Executing your script as follows:
> run-experiment.sh popular-small.txt results-small.txt
Should produce output similar to the following:
Performing measurement on http://courses.cs.washington.edu/courses/cse374/15au/
...success
Performing measurement on http://i.will.return.an.error
...failed
Performing measurement on http://courses.cs.washington.edu/courses/cse374/15au/syllabus.html
...success
And the content of results-small.txt
should be similar
to the ones below. Note that the exact values will change as we edit the
class website!
1 http://courses.cs.washington.edu/courses/cse374/15au/ 10042
3 http://courses.cs.washington.edu/courses/cse374/15au/syllabus.html 13987
As another example, after executing your script as follows:
> run-experiment.sh popular.txt results.txt
The file result.txt
, should contain results somewhat
like the ones shown below (when you run your experiment, the exact values
will likely differ)
...
3 http://www.amazon.com/ 157147
4 http://www.about.com/ 96537
5 http://www.bartleby.com/ 41402
...
4. Plotting the results
It is hard to understand the results just by looking at a list of numbers, so you would like to produce a graph. More specifically, you would like to produce a scatterplot, where the x-axis will show the rank of a website and the y-axis will show the size of the index page.

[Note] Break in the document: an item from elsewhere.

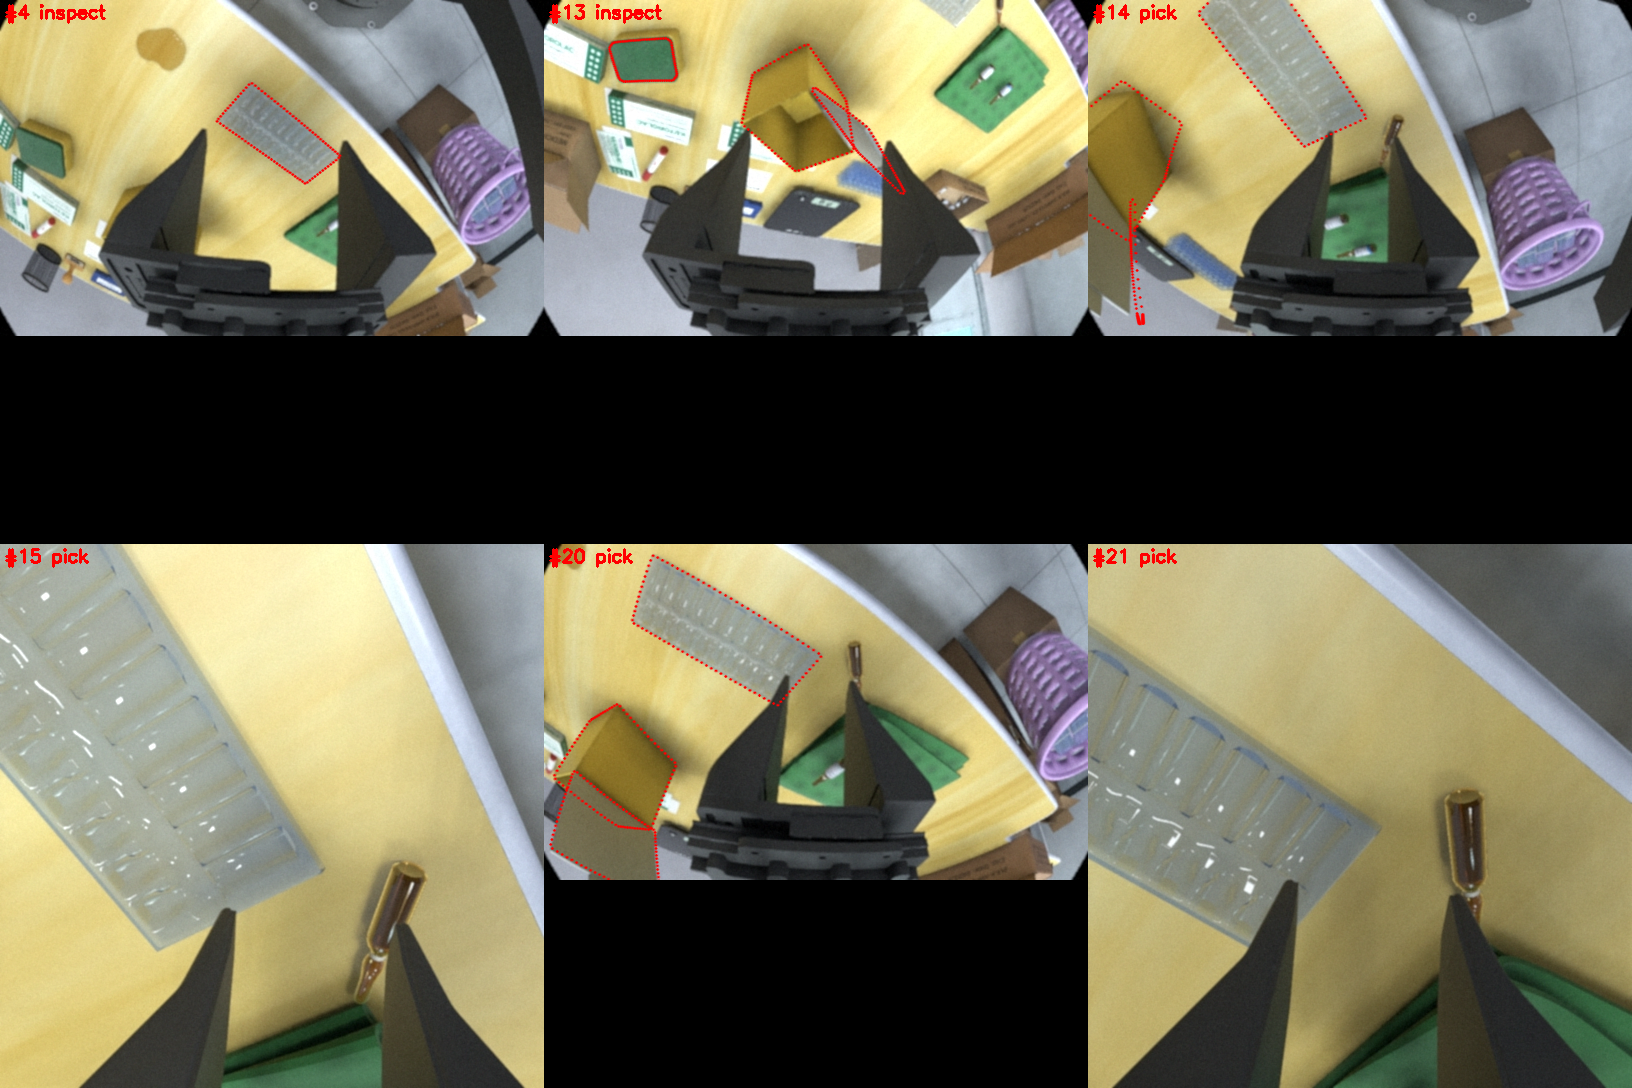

Luckily, you talk about your problem to your friend Alice. She
suggests that you use a program called gnuplot
to produce
the graph. Because she used it many times before, Alice helps you
write the necessary gnuplot script
called produce-scatterplot.gnuplot.
Note that the gnuplot
file expects your experimental results to be stored in a file
called results.txt.
Produce the graph with the following command:
> gnuplot produce-scatterplot.gnuplot
The script should produce a file
called scatterplot.eps
. You can view it
with evince
or any other program that knows how to
display an eps file.
> evince scatterplot.eps
If you are working on klaatu or some other remote machine, you can either transfer the .eps file to your local machine and view it there, or you can see it by running the viewer program remotely. In the later case you may need to use the -Y option on ssh (ssh -Y klaatu.cs....) or the equivalent on your remote login application (Putty, for example). This sets up the connection so the remote viewer program can open a window on your local machine to display the results.
If you are using the CSE Fedora VM and evince is not installed, use Fedora's software installation program to add it.
Write your answers to the following questions in a file
called problem4.txt
:
Q1: Examine the gnuplot file
produce-scatterplot.gnuplot
. Ignoring the first line, explain
what the rest of the script does.
Q2: Looking at the scatterplot, what can you conclude about the
relationship between the popularity of a site and the size of
its index.html
file? Are these result what you
expected?
Turn-in instructions
Here is the list of files that you need to turn in:
- Problem 1: perform-measurement.sh
- Problem 2: parse.sh
- Problem 3: run-experiment.sh
- Problem 4: problem4.txt and scatterplot.eps
- The
readme
file containing your (brief) notes about how you dealt with extraneous urls or other problems in the input data.
Every file you turn in should have your name and information identifying the problem in a comment (except for the .eps file where this won't be feasible). If you do combine your files into an archive, use some straightforward format like tar or zip and don't use exotic compression formats. (We want to be able to unscramble what you turn in without too much guessing.)
Please turn in your files using the regular turnin dropbox.